Extended Data Table 1. Testing sequencing saturation.
Several single-cell libraries were massively re-sequenced. a, Shown are the numbers of read-pairs in the original and re-sequenced runs, the number of fend-pairs in the original one, the number of fend-pairs when combining the sequences of the two runs, and the addition to fend-pairs the re-sequencing contributed. %valid non-amplified are the percentages of singly covered fend-pairs in the original sample that were supported by more read-pairs in the re-sequenced one. These fend-pairs were discarded as potential spurious pairs in the original run, but proved by the re-sequencing to be valid pairs. This gives a sense of the fraction of valid pairs we discard when removing the read-pairs suspected to be sequencing pairing errors. b, Shown are fend-pair coverage contingency tables of the original and the re-sequenced runs for the five single-cells.
Extended Data Table 2. Testing inter-cellular spurious ligations.
Mouse and human nuclei or single cell Hi-C samples were mixed in different stages of the experiment (group A, before fixation; group B, before library construction [so all the mouse and human samples in each library have the same identification tag]; group C, before library amplification [so mouse and human samples in each library have different identification tags]). We created single cell (for group A) or human/mouse two cell (for groups B and C) Hi-C libraries and analysed them. The table shows the percentages of the three possible read-pairs: mouse-mouse (mm9-mm9), human-human (hg18-hg18) and human-mouse (hg18-mm9). The expected pair type in each library is marked in blue. Mean percentage of unexpected read-pairs per lane are also shown. For group A, we selected mouse cells based on morphology.
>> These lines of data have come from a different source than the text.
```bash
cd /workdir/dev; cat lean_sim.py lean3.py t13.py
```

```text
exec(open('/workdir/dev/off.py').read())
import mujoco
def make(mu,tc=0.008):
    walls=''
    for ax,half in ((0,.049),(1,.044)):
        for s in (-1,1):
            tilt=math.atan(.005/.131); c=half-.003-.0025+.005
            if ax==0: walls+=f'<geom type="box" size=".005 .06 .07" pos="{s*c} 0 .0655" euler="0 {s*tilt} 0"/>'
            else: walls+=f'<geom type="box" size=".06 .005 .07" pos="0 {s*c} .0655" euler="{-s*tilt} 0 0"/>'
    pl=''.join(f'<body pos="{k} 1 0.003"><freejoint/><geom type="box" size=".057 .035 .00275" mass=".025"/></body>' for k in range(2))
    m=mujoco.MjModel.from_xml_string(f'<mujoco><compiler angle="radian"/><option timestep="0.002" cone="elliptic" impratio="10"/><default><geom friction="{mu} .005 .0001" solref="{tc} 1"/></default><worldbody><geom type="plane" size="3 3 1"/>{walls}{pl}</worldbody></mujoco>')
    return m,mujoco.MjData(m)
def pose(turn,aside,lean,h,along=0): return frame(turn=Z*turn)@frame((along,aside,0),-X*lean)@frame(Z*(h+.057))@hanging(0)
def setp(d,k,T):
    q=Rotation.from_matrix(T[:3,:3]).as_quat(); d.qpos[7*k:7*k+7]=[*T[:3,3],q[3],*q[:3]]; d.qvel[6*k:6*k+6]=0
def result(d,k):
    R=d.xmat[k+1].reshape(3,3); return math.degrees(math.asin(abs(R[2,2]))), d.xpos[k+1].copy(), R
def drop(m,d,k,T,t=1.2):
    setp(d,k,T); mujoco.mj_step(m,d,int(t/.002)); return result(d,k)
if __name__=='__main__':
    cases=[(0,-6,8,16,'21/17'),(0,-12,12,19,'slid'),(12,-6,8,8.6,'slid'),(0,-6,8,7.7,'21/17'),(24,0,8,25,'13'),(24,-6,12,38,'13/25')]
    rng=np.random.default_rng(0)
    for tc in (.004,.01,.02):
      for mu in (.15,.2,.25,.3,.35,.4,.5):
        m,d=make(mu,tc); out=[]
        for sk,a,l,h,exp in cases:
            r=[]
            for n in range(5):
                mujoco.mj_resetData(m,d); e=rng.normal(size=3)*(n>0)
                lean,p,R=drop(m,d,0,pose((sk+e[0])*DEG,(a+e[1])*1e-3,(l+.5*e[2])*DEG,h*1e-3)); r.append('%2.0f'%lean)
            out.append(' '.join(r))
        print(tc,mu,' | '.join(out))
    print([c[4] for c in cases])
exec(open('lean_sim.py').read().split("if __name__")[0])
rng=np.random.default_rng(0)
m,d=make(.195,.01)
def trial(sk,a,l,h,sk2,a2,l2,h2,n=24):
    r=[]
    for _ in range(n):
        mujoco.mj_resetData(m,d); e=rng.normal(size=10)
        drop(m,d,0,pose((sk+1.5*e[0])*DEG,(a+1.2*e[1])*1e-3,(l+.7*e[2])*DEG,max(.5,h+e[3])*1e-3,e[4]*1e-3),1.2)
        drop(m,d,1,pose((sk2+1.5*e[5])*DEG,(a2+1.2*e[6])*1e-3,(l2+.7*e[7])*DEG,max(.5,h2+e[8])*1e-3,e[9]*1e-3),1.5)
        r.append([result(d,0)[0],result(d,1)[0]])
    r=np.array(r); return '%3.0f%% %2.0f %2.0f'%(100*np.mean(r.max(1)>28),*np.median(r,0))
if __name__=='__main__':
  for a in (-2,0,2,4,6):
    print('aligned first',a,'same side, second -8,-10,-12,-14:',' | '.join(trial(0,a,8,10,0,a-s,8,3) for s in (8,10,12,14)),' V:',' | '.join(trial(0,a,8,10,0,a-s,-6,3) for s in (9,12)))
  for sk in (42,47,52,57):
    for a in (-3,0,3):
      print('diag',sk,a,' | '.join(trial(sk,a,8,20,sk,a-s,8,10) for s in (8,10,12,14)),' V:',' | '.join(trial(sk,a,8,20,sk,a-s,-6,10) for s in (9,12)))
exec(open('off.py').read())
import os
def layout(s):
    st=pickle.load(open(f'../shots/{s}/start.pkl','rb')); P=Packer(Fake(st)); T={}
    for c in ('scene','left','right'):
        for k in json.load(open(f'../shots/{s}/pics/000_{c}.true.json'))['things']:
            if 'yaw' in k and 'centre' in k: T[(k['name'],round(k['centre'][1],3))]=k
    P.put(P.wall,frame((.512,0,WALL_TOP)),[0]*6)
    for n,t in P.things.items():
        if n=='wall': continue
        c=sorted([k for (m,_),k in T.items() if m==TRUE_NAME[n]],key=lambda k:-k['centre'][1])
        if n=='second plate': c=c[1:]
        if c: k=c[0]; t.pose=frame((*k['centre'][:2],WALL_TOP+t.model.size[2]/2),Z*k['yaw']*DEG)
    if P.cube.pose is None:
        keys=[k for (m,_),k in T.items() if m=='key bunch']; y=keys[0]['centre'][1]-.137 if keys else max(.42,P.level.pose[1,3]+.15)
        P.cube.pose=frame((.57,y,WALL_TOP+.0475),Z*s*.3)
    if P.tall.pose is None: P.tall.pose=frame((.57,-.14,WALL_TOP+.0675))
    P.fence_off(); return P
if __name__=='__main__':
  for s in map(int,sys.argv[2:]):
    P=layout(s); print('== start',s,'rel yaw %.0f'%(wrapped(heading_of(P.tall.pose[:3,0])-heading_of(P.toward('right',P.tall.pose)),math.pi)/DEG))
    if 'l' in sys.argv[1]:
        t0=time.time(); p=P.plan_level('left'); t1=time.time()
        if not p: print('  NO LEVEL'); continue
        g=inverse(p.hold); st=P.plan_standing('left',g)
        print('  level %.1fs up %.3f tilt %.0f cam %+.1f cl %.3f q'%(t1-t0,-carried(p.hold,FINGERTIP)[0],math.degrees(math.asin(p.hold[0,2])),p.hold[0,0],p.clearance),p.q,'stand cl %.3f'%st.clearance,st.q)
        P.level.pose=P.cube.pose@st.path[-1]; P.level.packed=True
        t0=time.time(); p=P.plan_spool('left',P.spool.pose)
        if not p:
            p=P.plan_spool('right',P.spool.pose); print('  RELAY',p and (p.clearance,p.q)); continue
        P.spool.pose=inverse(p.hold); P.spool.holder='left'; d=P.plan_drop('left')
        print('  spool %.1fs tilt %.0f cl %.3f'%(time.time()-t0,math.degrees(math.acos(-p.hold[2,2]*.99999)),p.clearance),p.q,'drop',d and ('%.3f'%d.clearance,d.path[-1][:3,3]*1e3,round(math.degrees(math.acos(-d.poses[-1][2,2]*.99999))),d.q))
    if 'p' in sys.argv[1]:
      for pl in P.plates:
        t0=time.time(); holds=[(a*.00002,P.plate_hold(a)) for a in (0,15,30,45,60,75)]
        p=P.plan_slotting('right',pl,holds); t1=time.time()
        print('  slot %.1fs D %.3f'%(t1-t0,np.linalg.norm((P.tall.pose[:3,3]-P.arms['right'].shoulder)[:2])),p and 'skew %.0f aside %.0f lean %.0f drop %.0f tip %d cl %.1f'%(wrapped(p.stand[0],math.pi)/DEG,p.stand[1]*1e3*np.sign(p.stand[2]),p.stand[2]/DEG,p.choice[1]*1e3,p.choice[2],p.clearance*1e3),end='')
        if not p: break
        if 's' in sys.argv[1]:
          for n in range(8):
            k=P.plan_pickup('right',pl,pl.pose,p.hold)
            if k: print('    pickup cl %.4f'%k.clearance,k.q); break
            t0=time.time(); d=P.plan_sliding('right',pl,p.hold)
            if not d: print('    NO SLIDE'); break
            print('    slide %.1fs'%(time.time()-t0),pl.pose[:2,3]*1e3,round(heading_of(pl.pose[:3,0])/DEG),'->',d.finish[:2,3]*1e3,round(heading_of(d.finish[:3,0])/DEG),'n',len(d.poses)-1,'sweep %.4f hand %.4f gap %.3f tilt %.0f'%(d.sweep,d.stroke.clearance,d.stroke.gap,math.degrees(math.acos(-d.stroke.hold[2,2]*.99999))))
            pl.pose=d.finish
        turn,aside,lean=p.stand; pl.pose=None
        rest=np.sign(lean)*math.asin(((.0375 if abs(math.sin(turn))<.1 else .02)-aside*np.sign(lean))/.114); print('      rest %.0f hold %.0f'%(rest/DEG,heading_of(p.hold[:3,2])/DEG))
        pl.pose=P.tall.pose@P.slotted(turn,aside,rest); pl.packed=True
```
In Group A, all six libraries contain almost exclusively mouse-mouse read-pairs with insignificant human-human or mouse-human pairs. Each group B library has both human-human and mouse-mouse read-pairs as expected, and the number of spurious human-mouse read-pairs is extremely low. In each group C library, which was created by amplifying the distinctly tagged human (C1-C6) and mouse (C7-C12) single cell samples in the same tube (e.g., C1 and C7, C2 and C8, etc.), the fractions of foreign pairs (human reads with a mouse tag and vice versa) and of spurious pairs (human-mouse) were consistently extremely low.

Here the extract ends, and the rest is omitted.